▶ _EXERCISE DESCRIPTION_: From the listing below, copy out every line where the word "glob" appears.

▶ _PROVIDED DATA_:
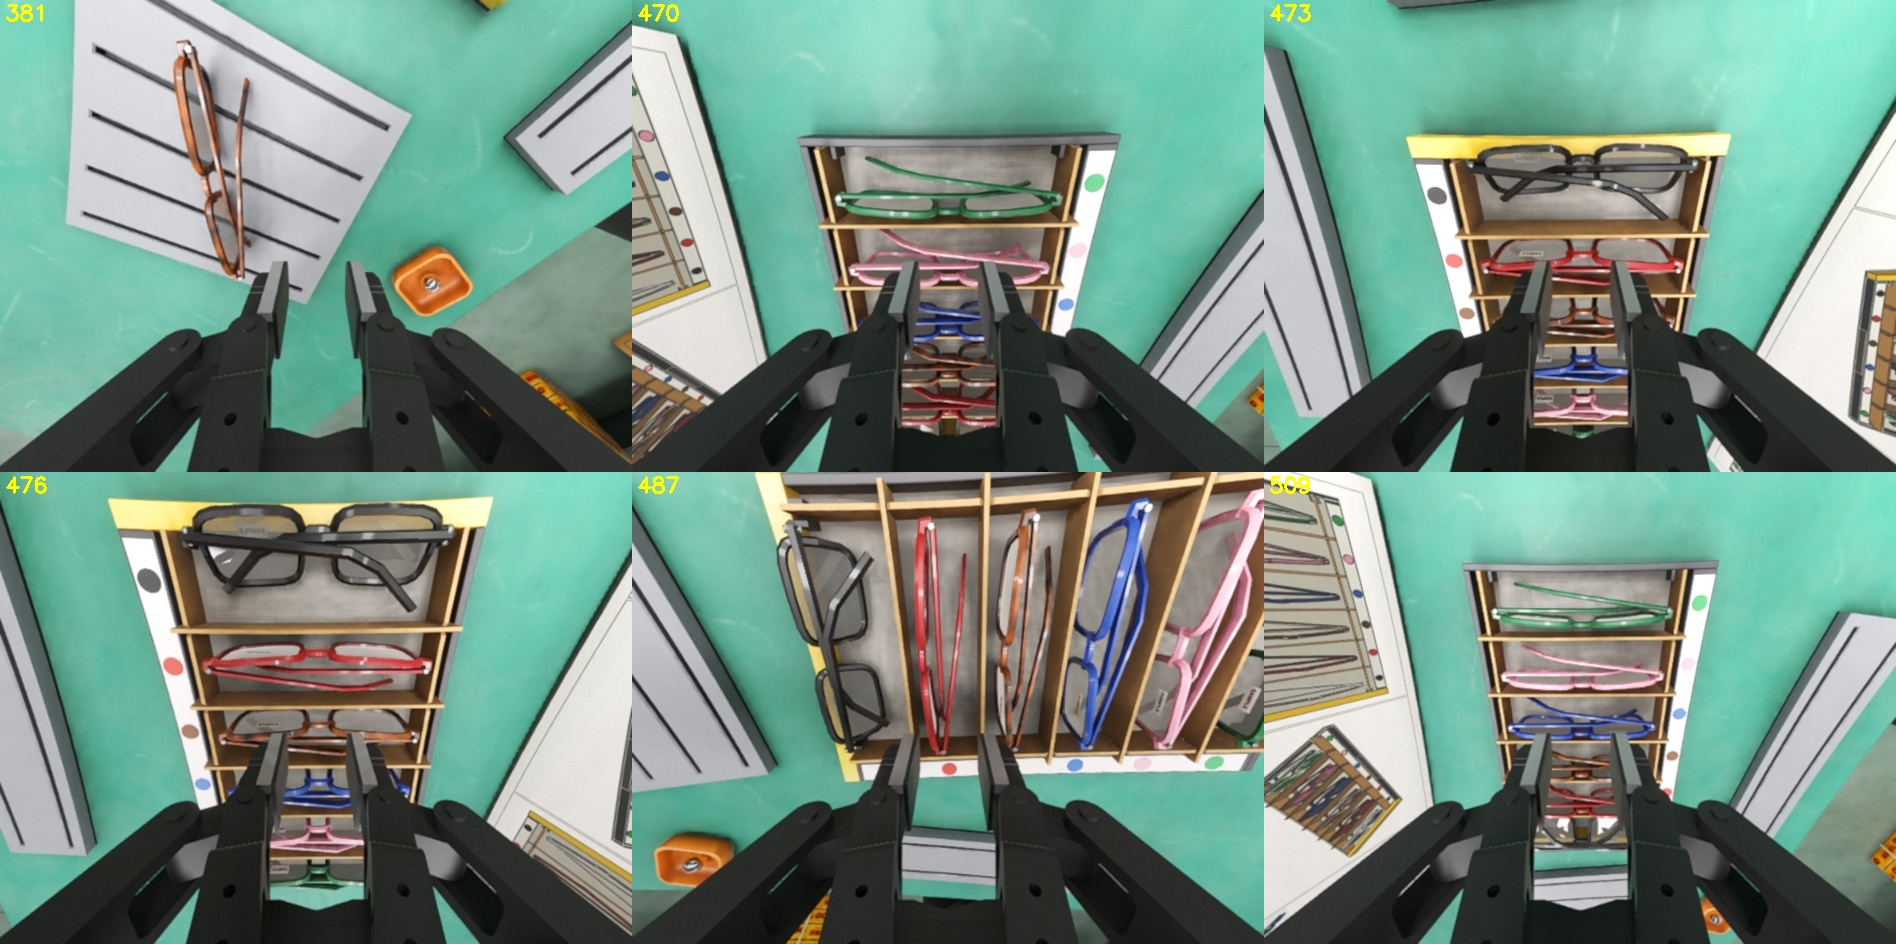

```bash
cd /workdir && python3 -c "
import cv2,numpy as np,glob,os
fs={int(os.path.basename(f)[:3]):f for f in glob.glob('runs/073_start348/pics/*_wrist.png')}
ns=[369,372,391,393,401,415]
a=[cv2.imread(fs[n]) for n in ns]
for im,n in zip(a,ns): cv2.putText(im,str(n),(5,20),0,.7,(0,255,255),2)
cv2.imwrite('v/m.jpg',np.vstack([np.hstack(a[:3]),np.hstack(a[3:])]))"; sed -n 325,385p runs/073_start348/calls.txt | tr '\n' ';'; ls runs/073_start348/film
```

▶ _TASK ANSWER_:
import cv2,numpy as np,glob,os
fs={int(os.path.basename(f)[:3]):f for f in glob.glob('runs/073_start348/pics/*_wrist.png')}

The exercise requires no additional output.